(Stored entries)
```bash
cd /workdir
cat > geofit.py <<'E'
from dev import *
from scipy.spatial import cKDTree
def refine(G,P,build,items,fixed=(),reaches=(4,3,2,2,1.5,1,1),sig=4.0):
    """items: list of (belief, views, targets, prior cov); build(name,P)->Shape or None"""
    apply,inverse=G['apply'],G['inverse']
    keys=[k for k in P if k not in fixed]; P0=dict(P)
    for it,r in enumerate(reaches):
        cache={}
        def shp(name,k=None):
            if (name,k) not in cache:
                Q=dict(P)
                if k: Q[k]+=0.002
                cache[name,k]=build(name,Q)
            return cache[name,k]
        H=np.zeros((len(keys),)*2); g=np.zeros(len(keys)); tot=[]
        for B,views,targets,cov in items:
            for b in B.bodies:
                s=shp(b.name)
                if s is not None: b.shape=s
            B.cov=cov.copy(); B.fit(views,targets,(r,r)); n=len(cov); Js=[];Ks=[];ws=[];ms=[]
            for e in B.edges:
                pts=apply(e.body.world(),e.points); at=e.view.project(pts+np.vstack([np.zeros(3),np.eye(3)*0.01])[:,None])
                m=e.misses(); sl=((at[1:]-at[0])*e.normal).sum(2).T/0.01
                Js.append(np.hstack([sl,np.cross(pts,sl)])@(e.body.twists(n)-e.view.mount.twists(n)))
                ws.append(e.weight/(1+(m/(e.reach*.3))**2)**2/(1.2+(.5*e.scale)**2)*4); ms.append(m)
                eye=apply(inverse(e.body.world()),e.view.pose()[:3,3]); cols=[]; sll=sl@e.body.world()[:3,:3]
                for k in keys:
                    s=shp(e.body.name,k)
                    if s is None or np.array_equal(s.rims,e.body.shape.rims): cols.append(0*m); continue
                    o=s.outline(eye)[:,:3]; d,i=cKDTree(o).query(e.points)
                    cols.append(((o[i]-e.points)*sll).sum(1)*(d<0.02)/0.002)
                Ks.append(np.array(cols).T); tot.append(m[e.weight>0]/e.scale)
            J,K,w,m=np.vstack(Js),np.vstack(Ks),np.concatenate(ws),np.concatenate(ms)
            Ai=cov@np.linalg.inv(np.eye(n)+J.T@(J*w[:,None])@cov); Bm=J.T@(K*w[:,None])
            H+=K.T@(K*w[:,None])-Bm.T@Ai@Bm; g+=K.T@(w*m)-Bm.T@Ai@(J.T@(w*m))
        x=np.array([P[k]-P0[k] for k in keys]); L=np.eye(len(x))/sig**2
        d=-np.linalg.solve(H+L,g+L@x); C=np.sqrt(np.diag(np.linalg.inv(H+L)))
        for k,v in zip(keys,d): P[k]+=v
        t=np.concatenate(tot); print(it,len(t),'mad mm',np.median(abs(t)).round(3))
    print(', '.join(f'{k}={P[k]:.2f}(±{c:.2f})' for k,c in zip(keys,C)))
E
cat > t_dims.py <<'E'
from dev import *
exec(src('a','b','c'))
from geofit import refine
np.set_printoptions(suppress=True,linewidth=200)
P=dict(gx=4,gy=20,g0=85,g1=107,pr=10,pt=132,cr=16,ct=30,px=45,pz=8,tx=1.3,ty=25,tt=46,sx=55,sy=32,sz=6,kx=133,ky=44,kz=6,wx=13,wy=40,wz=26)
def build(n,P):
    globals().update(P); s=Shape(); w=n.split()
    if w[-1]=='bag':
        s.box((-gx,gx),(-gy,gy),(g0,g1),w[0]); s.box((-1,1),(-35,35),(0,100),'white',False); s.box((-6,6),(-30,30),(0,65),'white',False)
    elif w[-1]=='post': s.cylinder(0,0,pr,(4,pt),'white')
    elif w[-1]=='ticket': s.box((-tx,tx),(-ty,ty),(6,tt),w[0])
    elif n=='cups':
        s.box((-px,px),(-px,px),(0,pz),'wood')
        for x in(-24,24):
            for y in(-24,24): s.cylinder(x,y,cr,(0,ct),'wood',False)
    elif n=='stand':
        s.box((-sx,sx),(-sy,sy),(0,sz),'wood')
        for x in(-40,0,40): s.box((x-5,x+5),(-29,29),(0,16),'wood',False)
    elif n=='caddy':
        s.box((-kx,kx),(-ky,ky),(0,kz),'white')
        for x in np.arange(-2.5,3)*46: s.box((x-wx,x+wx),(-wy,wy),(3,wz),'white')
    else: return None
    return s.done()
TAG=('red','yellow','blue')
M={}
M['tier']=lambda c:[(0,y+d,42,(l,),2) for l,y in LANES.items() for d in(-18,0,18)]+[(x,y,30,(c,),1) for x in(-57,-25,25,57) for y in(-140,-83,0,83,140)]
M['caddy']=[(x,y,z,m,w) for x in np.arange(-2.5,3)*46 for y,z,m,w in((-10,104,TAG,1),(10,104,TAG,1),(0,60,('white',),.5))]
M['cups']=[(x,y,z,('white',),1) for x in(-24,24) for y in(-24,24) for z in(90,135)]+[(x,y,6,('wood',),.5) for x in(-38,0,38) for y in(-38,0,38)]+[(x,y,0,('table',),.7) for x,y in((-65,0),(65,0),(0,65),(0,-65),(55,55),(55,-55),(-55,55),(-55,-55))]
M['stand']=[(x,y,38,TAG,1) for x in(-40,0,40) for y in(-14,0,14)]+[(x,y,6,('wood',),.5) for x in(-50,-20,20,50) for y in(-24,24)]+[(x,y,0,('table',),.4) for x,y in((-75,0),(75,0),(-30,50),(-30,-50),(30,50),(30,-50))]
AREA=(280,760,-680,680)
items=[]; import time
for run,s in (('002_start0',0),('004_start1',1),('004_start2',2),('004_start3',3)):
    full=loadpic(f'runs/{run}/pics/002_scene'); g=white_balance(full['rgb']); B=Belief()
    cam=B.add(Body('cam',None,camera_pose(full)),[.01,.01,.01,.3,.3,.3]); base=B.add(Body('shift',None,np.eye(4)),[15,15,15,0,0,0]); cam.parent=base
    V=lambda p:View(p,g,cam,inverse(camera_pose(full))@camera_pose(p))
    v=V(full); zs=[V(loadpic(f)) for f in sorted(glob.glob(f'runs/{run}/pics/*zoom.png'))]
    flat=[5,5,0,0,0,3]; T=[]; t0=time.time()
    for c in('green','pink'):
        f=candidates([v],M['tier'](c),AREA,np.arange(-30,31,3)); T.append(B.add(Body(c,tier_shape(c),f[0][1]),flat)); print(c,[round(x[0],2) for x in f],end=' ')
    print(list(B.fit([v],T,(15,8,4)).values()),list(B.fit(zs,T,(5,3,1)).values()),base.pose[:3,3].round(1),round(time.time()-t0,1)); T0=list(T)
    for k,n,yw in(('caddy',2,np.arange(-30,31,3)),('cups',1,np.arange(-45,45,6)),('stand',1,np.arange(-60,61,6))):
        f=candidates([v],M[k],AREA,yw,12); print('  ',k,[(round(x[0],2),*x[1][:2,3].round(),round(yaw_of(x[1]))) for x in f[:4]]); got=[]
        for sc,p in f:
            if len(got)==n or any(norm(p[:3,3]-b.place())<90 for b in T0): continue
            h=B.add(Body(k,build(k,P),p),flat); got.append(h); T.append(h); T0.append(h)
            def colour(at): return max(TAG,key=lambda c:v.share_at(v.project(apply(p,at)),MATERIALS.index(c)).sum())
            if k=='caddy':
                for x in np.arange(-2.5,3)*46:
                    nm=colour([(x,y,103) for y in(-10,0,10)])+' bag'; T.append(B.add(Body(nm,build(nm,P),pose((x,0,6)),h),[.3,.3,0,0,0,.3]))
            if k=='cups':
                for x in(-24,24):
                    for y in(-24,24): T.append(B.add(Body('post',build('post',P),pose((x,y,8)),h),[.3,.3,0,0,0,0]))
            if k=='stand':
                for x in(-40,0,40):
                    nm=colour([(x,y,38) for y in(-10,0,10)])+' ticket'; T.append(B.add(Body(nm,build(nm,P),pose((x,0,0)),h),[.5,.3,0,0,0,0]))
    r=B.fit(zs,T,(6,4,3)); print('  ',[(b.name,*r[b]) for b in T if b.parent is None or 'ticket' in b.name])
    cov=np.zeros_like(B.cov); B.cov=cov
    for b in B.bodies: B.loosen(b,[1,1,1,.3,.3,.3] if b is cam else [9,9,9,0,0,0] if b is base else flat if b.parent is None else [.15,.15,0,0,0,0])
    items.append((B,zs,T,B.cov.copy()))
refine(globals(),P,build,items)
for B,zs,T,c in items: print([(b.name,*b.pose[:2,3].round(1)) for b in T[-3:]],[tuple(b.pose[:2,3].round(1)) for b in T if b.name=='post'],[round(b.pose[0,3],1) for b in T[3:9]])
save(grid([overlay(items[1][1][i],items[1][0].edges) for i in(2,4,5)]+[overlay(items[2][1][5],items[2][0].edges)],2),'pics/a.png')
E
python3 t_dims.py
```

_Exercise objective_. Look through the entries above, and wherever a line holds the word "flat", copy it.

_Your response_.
    flat=[5,5,0,0,0,3]; T=[]; t0=time.time()
        f=candidates([v],M['tier'](c),AREA,np.arange(-30,31,3)); T.append(B.add(Body(c,tier_shape(c),f[0][1]),flat)); print(c,[round(x[0],2) for x in f],end=' ')
            h=B.add(Body(k,build(k,P),p),flat); got.append(h); T.append(h); T0.append(h)
    for b in B.bodies: B.loosen(b,[1,1,1,.3,.3,.3] if b is cam else [9,9,9,0,0,0] if b is base else flat if b.parent is None else [.15,.15,0,0,0,0])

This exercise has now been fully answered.